Summary of Facts and Submissions

I. This appeal is against the decision of the examining division posted on 26 April 2001 to refuse European patent application No. 94 907 693.9.

The ground of refusal was that the subject matter of claim 1 lacked novelty with respect to document

D3: L. T. Shiang and P. J. Wray: "The microstructure of strip-cast low-carbon steels and their response to thermal processing", Metallurgical Transactions A, volume 20A, July 1989

when read before the background of documents

D7: "Jernkontorets Forskning", 1984, page 5 and

D8: "Spurenelemente im Stahl - Möglichkeiten zur Beeinflussung im Schmelzbetrieb" by Kodym M. et al., in "Spurenelemente in Stählen", Verlag Stahleisen mbH, Düsseldorf, Germany, ISBN 3-514- 00324, pages 19 to 22.

The examining division reasoned with reference to document D3 that the twin-roll cast 1.5 to 2.2 mm thick steel strip exhibited a thickness, composition and a primary dendrite arm spacing within the ranges claimed in the application.

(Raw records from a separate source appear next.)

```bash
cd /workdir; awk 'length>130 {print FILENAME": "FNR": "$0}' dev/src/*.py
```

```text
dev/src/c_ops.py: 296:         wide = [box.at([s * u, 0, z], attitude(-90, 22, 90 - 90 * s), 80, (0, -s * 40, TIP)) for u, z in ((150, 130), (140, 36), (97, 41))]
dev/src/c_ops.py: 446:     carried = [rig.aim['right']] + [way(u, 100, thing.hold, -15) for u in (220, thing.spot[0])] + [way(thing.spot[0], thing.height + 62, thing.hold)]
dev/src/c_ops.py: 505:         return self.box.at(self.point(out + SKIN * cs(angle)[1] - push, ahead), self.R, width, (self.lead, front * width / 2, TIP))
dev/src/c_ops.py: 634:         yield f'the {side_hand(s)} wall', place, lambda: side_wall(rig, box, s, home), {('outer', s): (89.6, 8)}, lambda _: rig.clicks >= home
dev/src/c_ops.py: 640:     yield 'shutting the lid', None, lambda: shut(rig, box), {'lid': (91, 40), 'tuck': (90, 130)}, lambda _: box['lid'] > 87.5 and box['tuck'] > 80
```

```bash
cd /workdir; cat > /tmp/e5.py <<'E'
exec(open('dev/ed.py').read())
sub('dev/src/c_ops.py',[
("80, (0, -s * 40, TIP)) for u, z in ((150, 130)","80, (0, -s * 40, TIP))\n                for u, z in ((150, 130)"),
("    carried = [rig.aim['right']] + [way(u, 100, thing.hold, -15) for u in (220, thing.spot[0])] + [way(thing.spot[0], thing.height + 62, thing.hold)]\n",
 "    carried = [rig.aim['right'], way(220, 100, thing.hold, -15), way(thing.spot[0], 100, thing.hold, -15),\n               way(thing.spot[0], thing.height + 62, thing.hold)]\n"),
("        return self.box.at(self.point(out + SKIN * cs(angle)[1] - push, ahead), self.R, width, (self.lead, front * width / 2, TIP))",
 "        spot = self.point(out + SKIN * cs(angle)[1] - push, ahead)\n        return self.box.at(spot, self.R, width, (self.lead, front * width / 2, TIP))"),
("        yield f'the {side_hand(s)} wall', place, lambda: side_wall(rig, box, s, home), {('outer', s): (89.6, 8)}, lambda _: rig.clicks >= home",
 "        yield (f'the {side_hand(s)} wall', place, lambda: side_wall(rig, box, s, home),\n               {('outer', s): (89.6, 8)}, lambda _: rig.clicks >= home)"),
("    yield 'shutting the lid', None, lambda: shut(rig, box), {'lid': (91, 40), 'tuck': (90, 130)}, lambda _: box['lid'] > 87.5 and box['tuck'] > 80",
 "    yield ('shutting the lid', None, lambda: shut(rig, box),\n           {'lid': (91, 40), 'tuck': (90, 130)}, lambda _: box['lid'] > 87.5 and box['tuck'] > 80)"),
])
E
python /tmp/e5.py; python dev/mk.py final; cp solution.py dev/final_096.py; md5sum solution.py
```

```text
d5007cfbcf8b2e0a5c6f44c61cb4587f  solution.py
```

As regards the amounts of Cu and Sn, at least the lower limits claimed for these components were held not to depart from the usual contents admitted as impurities in conventional steels, as set out in documents D7 or D8. The subject matter of claim 1 was, therefore, anticipated by the explicit and implicit disclosure of document D3.

II. On 26 June 2001 the appellant (applicant) lodged an appeal against the decision and paid the prescribed fee on the same date. On 5 September 2001 a statement of the grounds of appeal was filed.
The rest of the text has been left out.